Римма замечала состояние коллеги, спрашивала о нём, а та лишь улыбалась, отшучивалась. И хотя внутренне убеждала себя в том, что волнение имеет происхождение мистическое, что‑то шептало ей, что она ошибается, что оно принадлежит к какому‑то иному роду. Временами это чувство казалось ей знакомым, но когда она начинала вспоминать, откуда знает его, и была почти у цели, безумный страх останавливал её. А, успокоившись, она снова оказывалась далека от разгадки. При этом девушка испытывала глубокое чувство вины за свою трусость, потому что она почти явственно слышала, как внутренний голос шептал ей: «Ты знаешь ответ, но боишься услышать его. Потому что тогда лишишься своего спокойствия».
Всё это мучило Ангелу, и она не находила себе места. Однако, к радости девушки, она отыскала себе пациента. Теперь её мысли были направлены на предстоящий сеанс, и думать о волнении времени не находилось.

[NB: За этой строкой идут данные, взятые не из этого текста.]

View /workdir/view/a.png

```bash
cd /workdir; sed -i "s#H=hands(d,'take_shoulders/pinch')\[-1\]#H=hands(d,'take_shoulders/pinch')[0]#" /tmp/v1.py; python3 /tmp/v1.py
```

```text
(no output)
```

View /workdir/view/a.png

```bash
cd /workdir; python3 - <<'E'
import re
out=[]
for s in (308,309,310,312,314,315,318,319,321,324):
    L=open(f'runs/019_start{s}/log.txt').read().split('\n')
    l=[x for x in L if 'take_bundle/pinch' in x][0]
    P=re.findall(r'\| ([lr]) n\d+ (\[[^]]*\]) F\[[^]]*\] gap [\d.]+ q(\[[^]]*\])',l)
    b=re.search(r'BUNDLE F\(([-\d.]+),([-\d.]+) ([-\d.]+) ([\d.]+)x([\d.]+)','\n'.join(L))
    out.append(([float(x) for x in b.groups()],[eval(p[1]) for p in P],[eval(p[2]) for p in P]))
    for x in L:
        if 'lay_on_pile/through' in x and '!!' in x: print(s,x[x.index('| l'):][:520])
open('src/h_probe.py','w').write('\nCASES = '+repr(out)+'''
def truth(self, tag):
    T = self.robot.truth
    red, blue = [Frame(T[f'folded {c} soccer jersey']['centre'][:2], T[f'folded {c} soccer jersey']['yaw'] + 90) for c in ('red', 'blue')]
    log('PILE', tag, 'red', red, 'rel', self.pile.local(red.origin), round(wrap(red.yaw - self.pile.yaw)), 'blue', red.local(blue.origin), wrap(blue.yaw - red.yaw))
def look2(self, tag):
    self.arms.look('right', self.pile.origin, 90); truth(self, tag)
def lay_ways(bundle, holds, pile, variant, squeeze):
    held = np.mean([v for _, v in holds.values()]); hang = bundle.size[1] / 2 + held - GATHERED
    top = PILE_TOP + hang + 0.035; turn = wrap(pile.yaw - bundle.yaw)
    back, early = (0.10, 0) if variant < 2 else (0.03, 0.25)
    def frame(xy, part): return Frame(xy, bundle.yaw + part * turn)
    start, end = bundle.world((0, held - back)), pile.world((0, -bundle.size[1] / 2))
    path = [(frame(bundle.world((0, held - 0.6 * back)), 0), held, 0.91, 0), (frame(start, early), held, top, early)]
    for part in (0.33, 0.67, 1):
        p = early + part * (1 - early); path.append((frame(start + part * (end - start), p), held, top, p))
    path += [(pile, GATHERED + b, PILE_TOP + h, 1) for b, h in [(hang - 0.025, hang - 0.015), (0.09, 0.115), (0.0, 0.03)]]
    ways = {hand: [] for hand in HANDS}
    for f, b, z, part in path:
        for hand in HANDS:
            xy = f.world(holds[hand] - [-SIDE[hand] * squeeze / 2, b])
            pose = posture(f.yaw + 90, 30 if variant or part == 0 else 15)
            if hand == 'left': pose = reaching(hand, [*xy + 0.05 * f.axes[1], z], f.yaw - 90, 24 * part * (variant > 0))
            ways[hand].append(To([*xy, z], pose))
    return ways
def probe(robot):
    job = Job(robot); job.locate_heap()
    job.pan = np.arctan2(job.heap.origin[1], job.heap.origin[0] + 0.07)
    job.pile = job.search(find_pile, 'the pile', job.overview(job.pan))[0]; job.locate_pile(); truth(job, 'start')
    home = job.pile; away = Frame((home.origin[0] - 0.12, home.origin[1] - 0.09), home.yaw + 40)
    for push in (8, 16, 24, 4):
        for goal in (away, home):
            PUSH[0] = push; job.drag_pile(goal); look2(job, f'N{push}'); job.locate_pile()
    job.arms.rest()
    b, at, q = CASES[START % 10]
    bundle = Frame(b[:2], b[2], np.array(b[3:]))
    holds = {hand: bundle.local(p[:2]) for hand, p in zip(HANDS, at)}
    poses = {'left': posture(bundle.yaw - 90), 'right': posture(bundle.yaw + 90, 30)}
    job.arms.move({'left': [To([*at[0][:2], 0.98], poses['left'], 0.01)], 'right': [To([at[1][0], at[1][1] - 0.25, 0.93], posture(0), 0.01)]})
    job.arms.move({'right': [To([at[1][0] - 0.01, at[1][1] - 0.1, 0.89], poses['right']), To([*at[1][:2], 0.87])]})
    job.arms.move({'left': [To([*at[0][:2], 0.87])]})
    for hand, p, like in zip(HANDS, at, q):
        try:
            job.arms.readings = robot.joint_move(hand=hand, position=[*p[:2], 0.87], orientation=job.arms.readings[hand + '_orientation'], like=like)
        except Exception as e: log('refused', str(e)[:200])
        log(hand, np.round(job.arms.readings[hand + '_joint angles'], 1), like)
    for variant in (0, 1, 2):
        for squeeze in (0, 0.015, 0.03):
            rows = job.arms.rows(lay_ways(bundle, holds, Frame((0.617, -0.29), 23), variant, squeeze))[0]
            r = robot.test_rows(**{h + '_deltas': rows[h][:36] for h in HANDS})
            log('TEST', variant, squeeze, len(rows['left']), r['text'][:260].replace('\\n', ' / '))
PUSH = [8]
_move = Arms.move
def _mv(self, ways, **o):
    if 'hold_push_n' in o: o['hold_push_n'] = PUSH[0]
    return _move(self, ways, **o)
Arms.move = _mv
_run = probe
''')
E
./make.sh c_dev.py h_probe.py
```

Это был последний пациент в текущем году. Остальных она вылечила ещё до осени, и когда обнаружила, что осталось вылечить лишь одного, стала тянуть время. Ведьма не хотела исчерпать свой лимит задолго до окончания года: без работы ей было скучно, а потому она принялась более придирчиво подбирать последнего пациента. Тех, кого были способны исцелить и другие ведьмы, она отвергала и ждала человека с более серьёзным недугом. И, наконец, нашла мужчину, больного СПИДом, спасти которого было не под силу никому, кроме неё.
Вечером в пятницу они с Волком приехали к тому домой, где Анжелика и восстановила его иммунную систему, почти не испытав боли, но потратив много энергии. Как и всегда, девушка отключилась. В себя она пришла ночью.